Materials and Methods

Subjects

The results are based on data from 88 subjects (38 men and 50 women over 50 years of mean age of 67.7±8.02 years). Participants were recruited to participate in clinical trials (ADA 1-06-CR-25; NIH-NINDS 1R01-NS045745-01A2; NIH-NIA 1 R01- AG028760A2; 2009-2011) from community advertisement and through Beth Israel Deaconess Medical Center, Joslin Diabetes Clinic patient registries and the Harvard Cooperative Program on Aging research subject registry. All participants signed the informed consent form for the studies approved by the Institutional Review Board at Beth Israel Deaconess Medical Center (BIDMC), i.e., the Committee on Clinical Investigations (CCI). The participants provided consent to the use of their data in future research. The original protocols were amended to include analyses evaluating the relationships between TCD and MRI; the amendments were approved by the BIDMC CCI. The current retrospective analyses use exclusively de-identified datasets.

The data for this retrospective analysis of 88 subjects were selected from a database of records prospectively collected at the Syncope and Falls in the Elderly Laboratory and the Center for Magnetic Resonance Imaging at BIDMC. The database was composed of records from three completed projects spanning January 2002 to February 2008: Cerebral vasoregulation in the elderly with stroke (March 2003-April 2005); Cerebral vasoregulation in diabetes (January 2002-December 2005); and Cerebral perfusion and cognitive decline in type 2 diabetes (January 2006-December 2008) (see Acknowledgment/Funding Section for grant numbers). Cohort characteristics are summarized in Table 1. BFV and CBF measurements are, ideally, acquired on both the left and right side of the brain for each patient; left and right measurements are considered independently on each side and correspond to a total of 261 measurements.
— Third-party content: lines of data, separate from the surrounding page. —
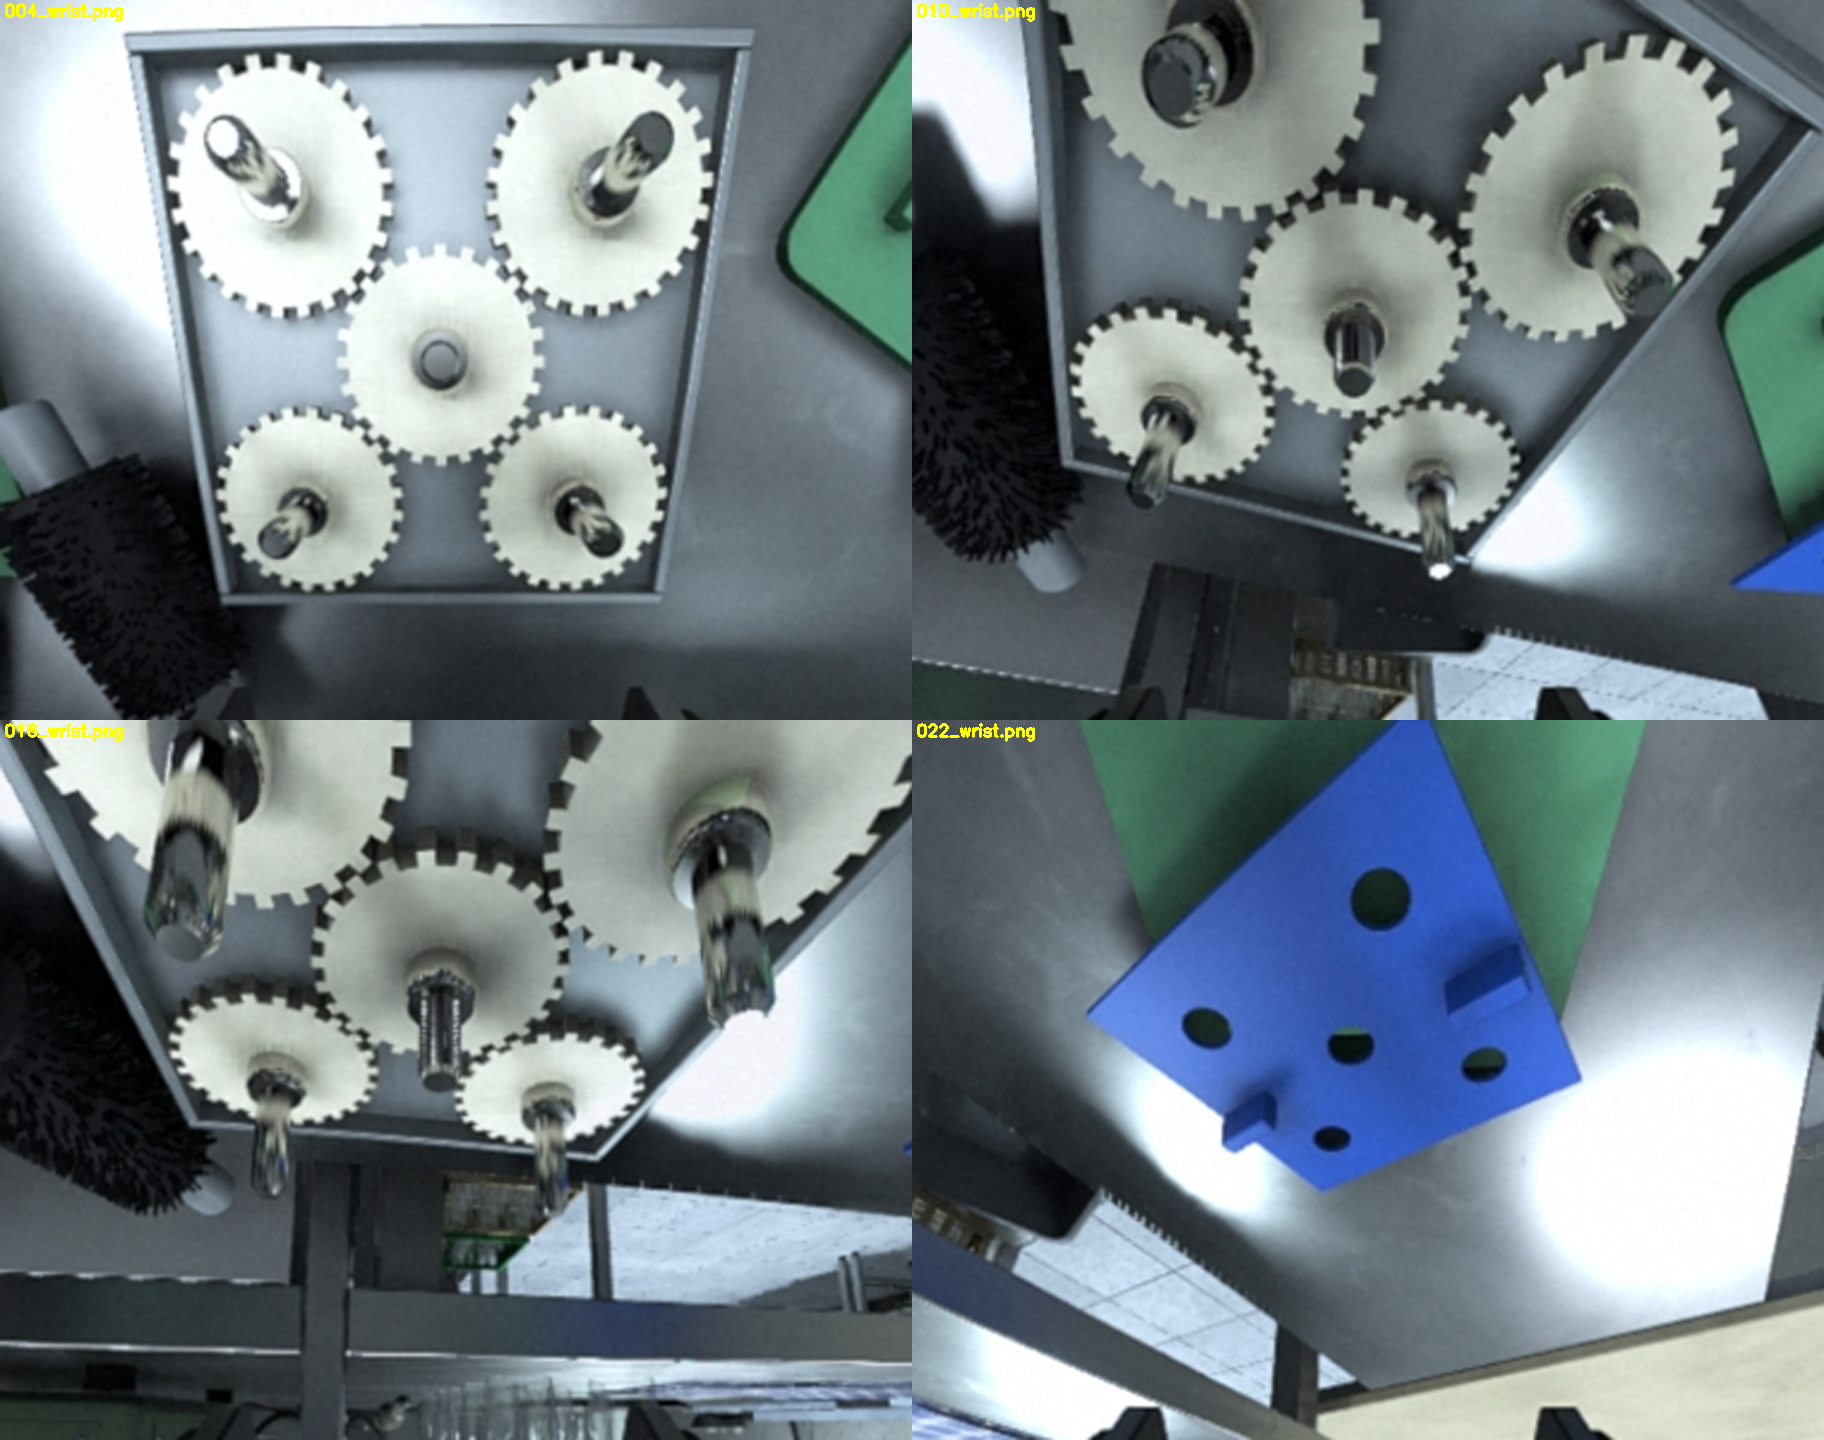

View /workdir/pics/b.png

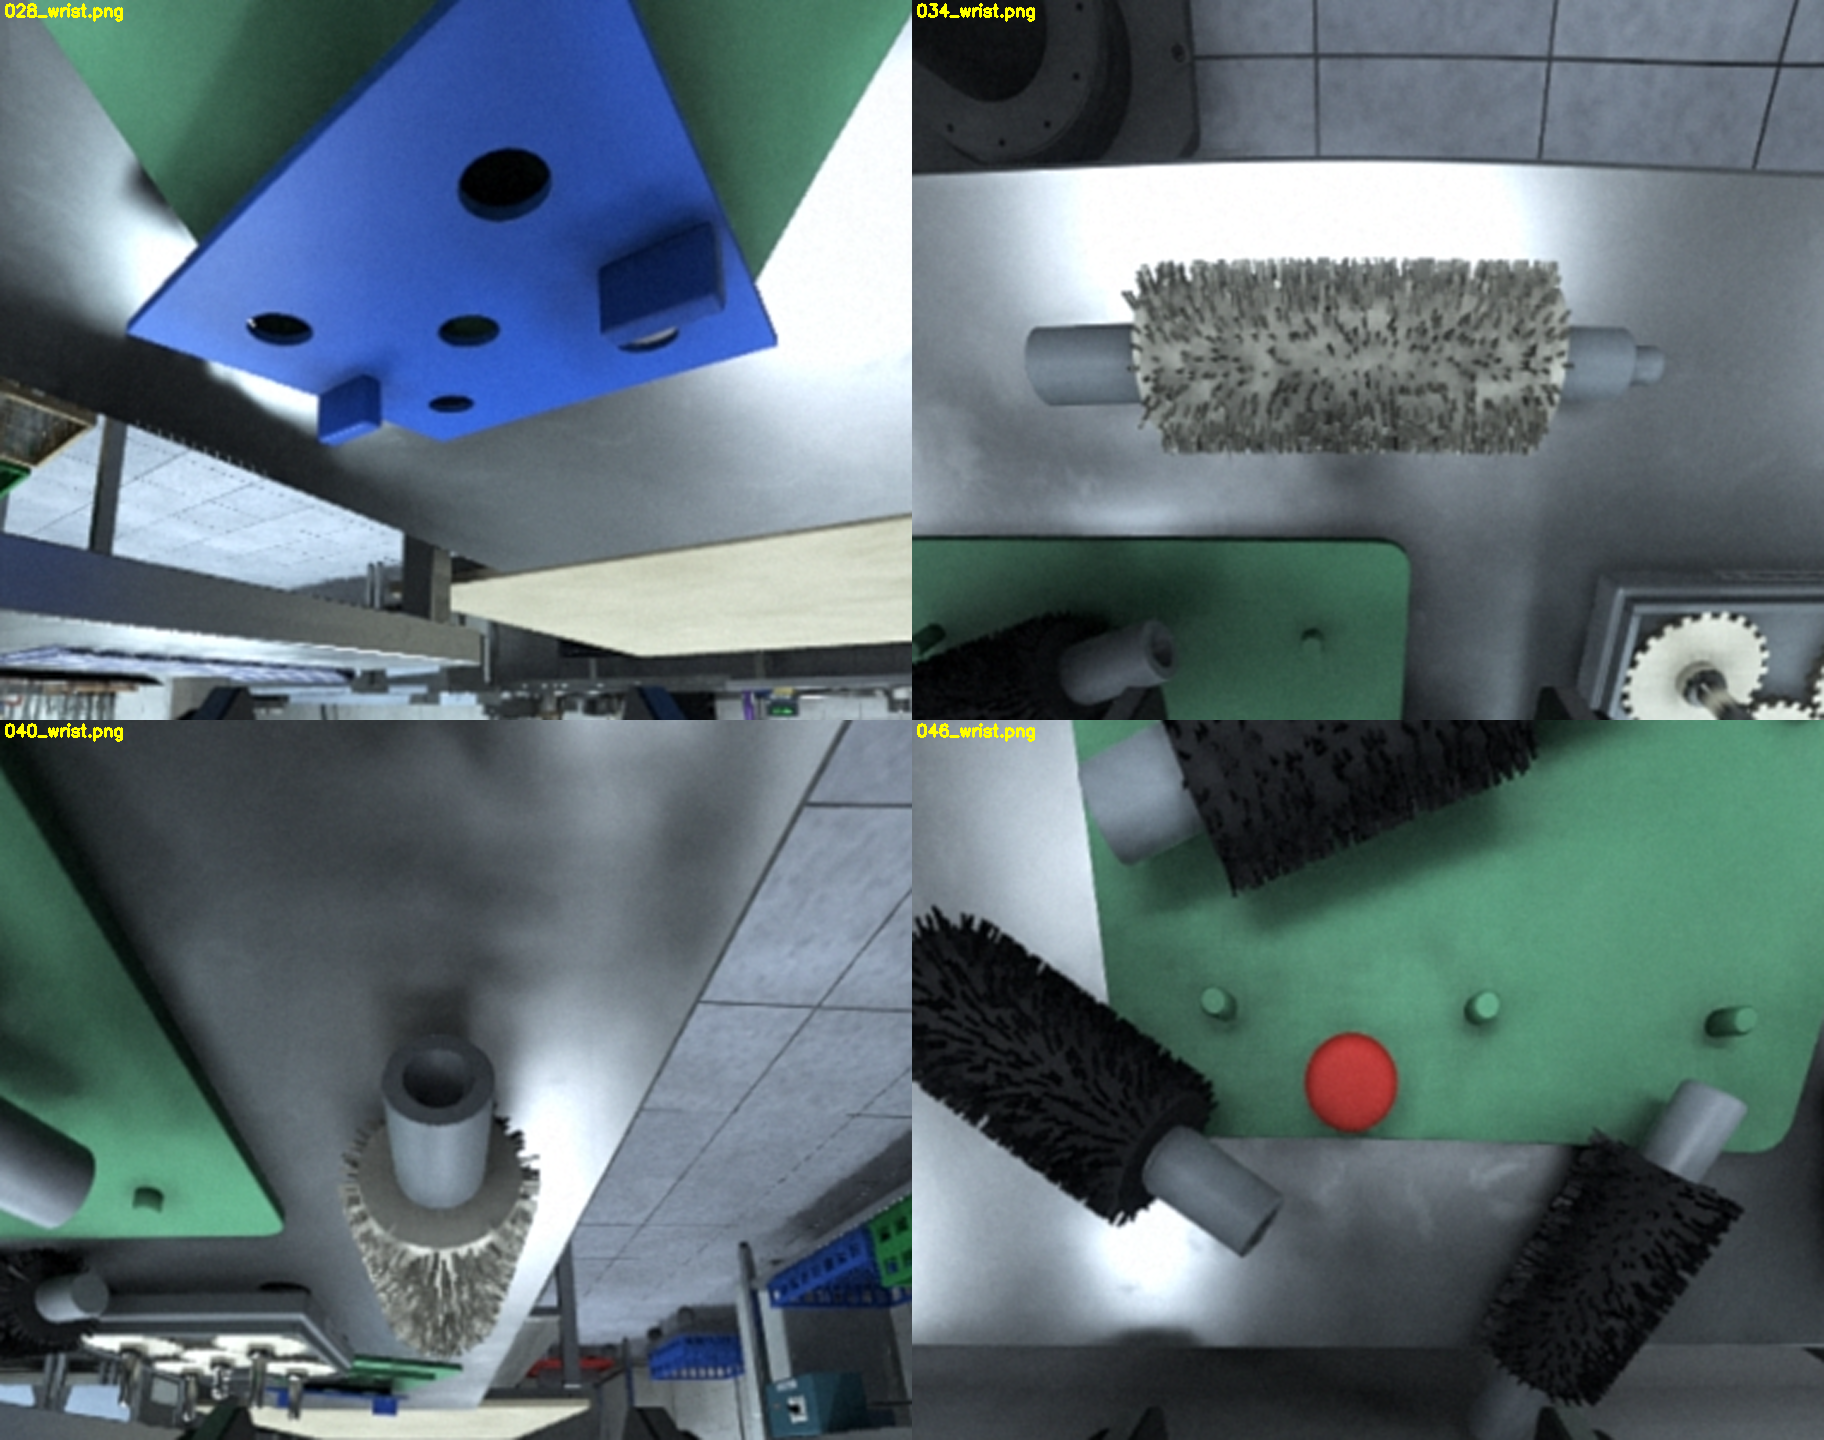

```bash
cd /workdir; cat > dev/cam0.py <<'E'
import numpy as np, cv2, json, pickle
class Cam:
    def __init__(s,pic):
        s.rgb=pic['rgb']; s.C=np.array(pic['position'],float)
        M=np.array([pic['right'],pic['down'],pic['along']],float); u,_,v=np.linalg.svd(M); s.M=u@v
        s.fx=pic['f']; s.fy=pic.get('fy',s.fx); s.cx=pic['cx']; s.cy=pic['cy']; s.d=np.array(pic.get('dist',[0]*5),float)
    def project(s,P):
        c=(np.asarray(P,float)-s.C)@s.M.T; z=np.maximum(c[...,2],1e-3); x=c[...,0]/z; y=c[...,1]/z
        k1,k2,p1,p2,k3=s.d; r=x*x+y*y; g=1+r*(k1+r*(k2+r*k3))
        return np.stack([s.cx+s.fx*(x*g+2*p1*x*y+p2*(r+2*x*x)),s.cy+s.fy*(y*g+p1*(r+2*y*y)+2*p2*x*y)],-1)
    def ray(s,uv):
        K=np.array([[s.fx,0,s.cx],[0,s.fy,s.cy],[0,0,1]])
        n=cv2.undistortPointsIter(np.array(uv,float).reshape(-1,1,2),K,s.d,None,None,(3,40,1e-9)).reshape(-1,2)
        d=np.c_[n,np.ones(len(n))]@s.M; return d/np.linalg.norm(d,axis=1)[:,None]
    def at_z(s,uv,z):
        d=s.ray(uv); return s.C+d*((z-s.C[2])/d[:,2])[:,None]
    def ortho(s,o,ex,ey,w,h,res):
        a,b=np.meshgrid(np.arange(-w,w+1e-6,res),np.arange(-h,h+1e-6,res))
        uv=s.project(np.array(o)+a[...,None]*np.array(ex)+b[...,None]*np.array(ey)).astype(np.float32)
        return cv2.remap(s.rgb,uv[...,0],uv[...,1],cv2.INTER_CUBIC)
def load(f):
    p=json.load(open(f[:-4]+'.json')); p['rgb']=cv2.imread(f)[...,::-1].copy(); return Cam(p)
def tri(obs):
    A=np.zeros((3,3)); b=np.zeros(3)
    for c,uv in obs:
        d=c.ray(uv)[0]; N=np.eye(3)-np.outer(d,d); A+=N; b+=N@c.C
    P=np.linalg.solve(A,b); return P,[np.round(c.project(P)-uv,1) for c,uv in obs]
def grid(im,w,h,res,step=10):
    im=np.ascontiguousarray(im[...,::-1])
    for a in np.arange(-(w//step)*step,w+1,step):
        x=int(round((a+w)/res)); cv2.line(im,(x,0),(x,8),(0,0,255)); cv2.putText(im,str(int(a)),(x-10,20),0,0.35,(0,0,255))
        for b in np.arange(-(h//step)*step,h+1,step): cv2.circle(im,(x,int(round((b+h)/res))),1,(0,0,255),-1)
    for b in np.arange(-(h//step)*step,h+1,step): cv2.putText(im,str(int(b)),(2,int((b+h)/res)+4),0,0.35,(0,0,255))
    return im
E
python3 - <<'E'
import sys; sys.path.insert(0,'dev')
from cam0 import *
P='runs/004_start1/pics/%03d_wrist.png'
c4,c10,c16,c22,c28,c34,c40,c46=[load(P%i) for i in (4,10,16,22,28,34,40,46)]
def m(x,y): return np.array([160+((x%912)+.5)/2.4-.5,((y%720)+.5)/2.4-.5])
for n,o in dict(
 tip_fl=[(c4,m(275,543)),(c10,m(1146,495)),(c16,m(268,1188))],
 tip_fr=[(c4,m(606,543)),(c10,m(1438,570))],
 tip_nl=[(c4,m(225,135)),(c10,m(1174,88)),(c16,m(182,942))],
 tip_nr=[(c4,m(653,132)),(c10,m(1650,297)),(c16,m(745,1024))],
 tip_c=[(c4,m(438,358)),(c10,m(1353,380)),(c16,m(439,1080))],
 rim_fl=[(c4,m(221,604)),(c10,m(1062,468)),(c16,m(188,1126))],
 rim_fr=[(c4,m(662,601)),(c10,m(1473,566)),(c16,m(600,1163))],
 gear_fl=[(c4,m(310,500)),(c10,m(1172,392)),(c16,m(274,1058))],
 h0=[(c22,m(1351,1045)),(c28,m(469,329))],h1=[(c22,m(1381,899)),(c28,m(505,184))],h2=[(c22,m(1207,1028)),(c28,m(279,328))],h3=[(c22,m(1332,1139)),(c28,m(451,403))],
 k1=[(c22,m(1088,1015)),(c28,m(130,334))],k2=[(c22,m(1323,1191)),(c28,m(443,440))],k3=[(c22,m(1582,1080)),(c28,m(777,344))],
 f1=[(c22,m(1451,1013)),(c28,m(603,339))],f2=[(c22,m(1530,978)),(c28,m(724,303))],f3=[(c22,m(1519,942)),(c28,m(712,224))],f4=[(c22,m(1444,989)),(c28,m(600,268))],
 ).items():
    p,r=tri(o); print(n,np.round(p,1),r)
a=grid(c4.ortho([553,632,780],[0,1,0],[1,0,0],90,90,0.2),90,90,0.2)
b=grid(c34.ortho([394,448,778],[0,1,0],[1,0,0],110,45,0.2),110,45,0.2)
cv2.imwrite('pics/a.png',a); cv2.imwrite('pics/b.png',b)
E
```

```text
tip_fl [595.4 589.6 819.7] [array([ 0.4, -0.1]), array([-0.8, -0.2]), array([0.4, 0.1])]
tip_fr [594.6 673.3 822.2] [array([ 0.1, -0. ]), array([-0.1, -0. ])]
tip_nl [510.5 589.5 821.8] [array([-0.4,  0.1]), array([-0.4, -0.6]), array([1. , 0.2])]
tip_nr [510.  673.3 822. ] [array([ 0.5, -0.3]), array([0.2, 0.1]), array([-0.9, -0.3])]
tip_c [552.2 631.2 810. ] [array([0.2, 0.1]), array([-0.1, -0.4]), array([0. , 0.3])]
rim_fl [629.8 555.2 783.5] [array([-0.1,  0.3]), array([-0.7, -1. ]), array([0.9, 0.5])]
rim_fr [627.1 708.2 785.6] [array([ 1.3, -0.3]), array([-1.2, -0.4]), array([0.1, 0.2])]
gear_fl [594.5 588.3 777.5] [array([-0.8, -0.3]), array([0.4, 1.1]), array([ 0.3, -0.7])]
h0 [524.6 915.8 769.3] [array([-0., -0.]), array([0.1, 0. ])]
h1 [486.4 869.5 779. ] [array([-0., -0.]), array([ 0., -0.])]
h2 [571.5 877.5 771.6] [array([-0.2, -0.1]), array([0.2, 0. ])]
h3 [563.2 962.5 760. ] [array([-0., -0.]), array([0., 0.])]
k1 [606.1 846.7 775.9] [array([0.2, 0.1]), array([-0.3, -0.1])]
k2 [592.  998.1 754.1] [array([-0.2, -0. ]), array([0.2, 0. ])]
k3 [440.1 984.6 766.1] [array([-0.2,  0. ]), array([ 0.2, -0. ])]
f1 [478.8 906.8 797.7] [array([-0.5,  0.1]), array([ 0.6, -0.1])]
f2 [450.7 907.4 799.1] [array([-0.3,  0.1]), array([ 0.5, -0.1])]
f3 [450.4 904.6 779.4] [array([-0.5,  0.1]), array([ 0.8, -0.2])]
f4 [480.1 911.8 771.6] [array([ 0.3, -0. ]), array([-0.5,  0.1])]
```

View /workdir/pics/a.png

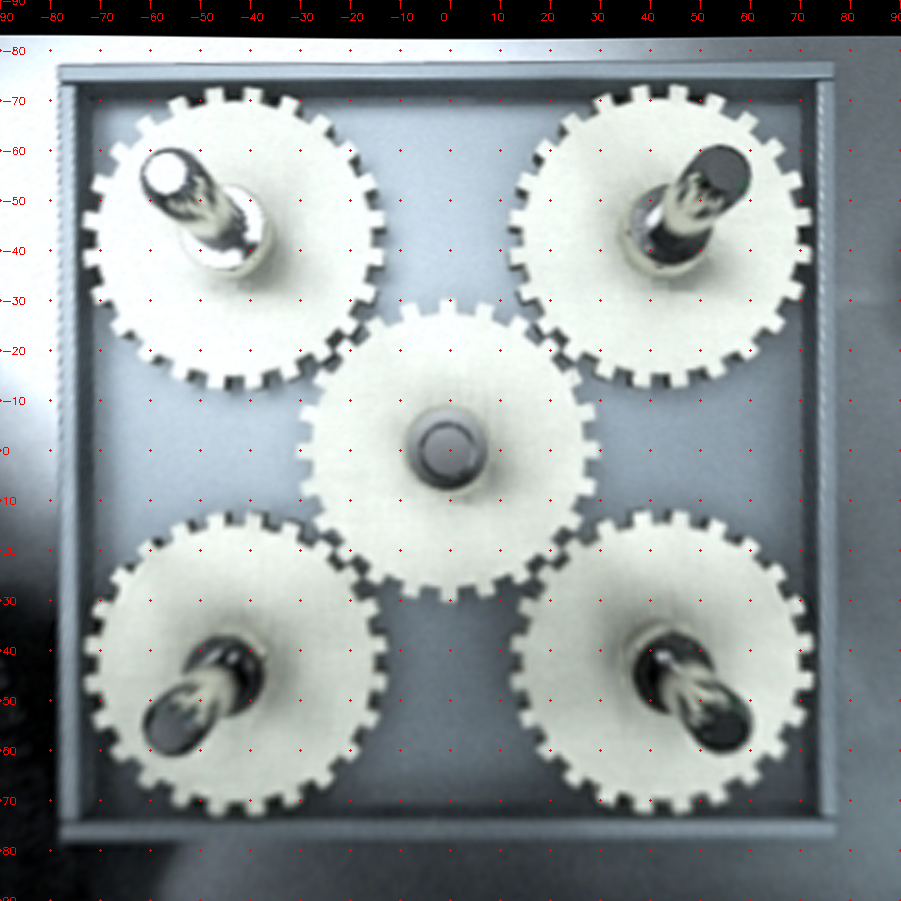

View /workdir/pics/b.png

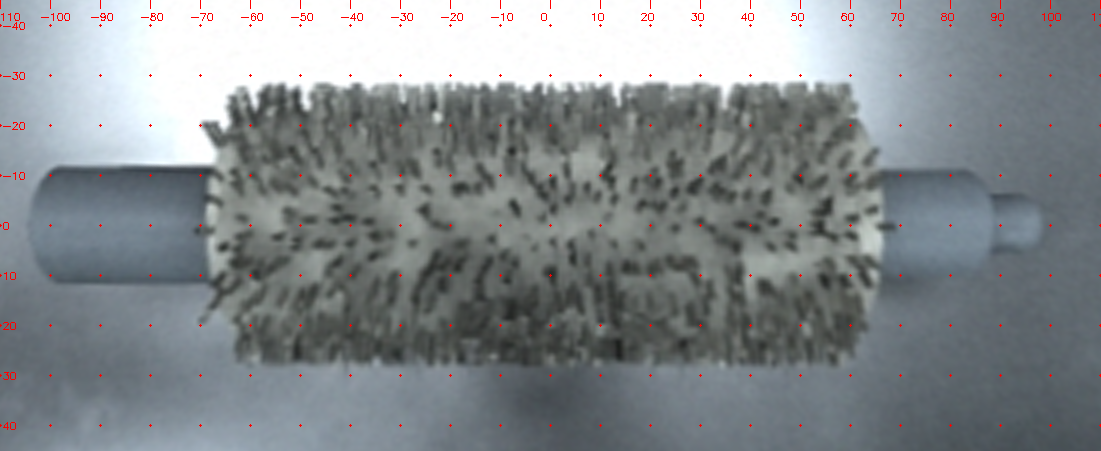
For most patients, 49 of them, one left and one right measurements are available. A total of 32 patients have two left and two right measurements. A full description of the number of available measurements is given in Table 2. Several patients had multiple measurements spanning several projects (i.e., several years); this makes it possible to investigate the predictive values of this type of data, see Results and Discussion below.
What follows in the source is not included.